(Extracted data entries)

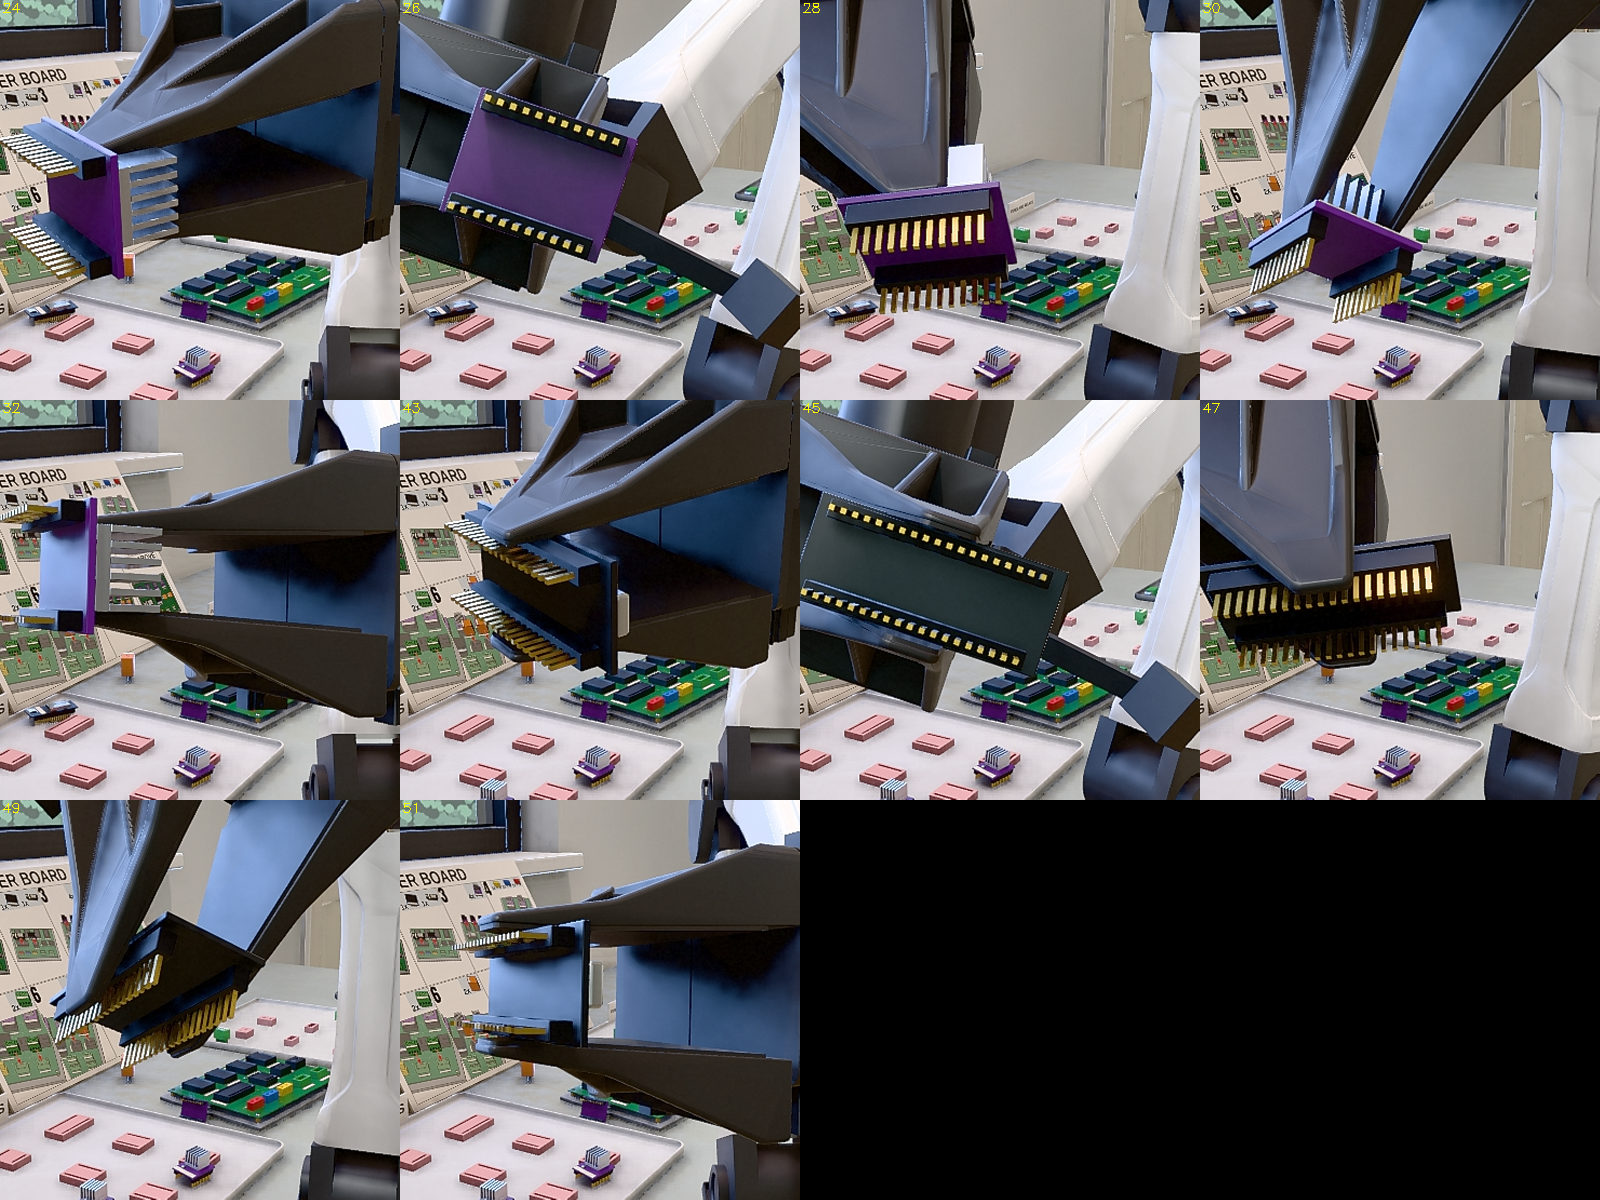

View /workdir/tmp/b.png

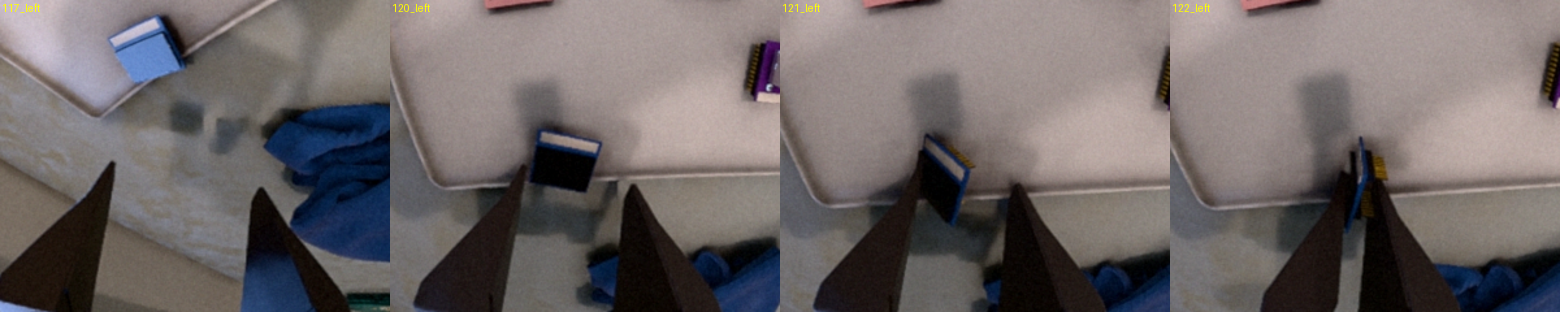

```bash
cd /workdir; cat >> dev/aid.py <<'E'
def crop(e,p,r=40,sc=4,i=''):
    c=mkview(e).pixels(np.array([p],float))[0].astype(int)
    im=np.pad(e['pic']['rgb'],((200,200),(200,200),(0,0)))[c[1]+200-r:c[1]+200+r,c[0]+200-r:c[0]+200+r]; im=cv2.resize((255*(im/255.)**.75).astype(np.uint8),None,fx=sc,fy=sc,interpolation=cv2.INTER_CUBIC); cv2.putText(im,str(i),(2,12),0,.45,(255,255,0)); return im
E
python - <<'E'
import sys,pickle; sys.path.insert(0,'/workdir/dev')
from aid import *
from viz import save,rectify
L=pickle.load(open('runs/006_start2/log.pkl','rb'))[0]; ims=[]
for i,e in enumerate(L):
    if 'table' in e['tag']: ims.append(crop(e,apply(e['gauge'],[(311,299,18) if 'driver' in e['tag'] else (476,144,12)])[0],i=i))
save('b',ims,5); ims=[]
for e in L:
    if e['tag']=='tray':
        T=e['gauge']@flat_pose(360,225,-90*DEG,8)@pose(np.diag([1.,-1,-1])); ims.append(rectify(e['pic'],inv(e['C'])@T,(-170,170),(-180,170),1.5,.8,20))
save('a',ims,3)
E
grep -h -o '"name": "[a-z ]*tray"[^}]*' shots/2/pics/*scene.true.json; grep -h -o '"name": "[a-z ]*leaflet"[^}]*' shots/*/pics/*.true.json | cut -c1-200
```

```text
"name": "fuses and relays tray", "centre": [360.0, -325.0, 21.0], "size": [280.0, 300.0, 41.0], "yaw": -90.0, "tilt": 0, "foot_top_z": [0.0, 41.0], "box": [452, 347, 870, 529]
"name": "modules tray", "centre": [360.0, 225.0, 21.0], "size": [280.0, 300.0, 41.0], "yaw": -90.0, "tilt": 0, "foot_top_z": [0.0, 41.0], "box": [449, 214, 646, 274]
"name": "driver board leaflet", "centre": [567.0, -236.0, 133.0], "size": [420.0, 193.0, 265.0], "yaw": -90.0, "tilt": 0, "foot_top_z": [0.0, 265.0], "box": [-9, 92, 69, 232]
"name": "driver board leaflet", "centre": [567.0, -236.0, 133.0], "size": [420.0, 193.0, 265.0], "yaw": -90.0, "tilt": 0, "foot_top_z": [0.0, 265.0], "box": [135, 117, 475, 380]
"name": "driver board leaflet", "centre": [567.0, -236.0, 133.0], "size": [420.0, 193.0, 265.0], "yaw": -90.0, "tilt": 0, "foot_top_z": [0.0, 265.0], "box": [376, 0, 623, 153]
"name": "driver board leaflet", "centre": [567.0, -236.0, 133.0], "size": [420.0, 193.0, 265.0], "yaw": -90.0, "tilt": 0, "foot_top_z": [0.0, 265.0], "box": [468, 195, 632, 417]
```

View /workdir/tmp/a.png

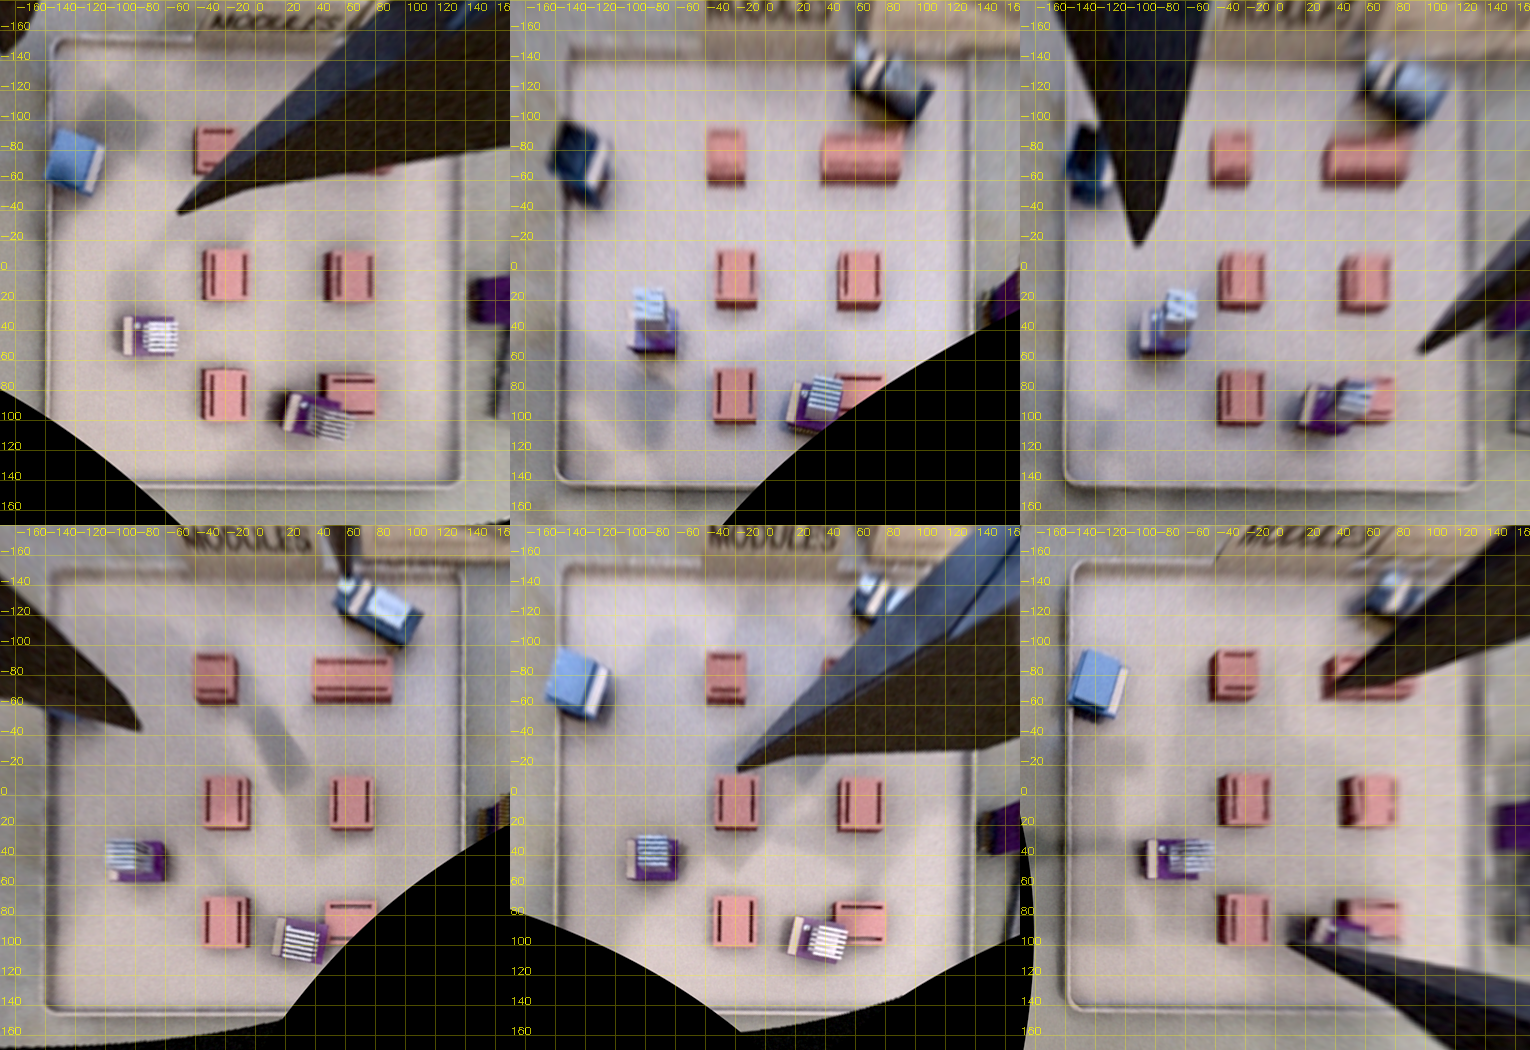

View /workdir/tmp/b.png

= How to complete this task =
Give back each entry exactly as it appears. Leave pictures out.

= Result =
View /workdir/tmp/b.png


```bash
cd /workdir; cat >> dev/aid.py <<'E'
def crop(e,p,r=40,sc=4,i=''):
    c=mkview(e).pixels(np.array([p],float))[0].astype(int)
    im=np.pad(e['pic']['rgb'],((200,200),(200,200),(0,0)))[c[1]+200-r:c[1]+200+r,c[0]+200-r:c[0]+200+r]; im=cv2.resize((255*(im/255.)**.75).astype(np.uint8),None,fx=sc,fy=sc,interpolation=cv2.INTER_CUBIC); cv2.putText(im,str(i),(2,12),0,.45,(255,255,0)); return im
E
python - <<'E'
import sys,pickle; sys.path.insert(0,'/workdir/dev')
from aid import *
from viz import save,rectify
L=pickle.load(open('runs/006_start2/log.pkl','rb'))[0]; ims=[]
for i,e in enumerate(L):
    if 'table' in e['tag']: ims.append(crop(e,apply(e['gauge'],[(311,299,18) if 'driver' in e['tag'] else (476,144,12)])[0],i=i))
save('b',ims,5); ims=[]
for e in L:
    if e['tag']=='tray':
        T=e['gauge']@flat_pose(360,225,-90*DEG,8)@pose(np.diag([1.,-1,-1])); ims.append(rectify(e['pic'],inv(e['C'])@T,(-170,170),(-180,170),1.5,.8,20))
save('a',ims,3)
E
grep -h -o '"name": "[a-z ]*tray"[^}]*' shots/2/pics/*scene.true.json; grep -h -o '"name": "[a-z ]*leaflet"[^}]*' shots/*/pics/*.true.json | cut -c1-200
```

```text
"name": "fuses and relays tray", "centre": [360.0, -325.0, 21.0], "size": [280.0, 300.0, 41.0], "yaw": -90.0, "tilt": 0, "foot_top_z": [0.0, 41.0], "box": [452, 347, 870, 529]
"name": "modules tray", "centre": [360.0, 225.0, 21.0], "size": [280.0, 300.0, 41.0], "yaw": -90.0, "tilt": 0, "foot_top_z": [0.0, 41.0], "box": [449, 214, 646, 274]
"name": "driver board leaflet", "centre": [567.0, -236.0, 133.0], "size": [420.0, 193.0, 265.0], "yaw": -90.0, "tilt": 0, "foot_top_z": [0.0, 265.0], "box": [-9, 92, 69, 232]
"name": "driver board leaflet", "centre": [567.0, -236.0, 133.0], "size": [420.0, 193.0, 265.0], "yaw": -90.0, "tilt": 0, "foot_top_z": [0.0, 265.0], "box": [135, 117, 475, 380]
"name": "driver board leaflet", "centre": [567.0, -236.0, 133.0], "size": [420.0, 193.0, 265.0], "yaw": -90.0, "tilt": 0, "foot_top_z": [0.0, 265.0], "box": [376, 0, 623, 153]
"name": "driver board leaflet", "centre": [567.0, -236.0, 133.0], "size": [420.0, 193.0, 265.0], "yaw": -90.0, "tilt": 0, "foot_top_z": [0.0, 265.0], "box": [468, 195, 632, 417]
```

View /workdir/tmp/a.png


View /workdir/tmp/b.png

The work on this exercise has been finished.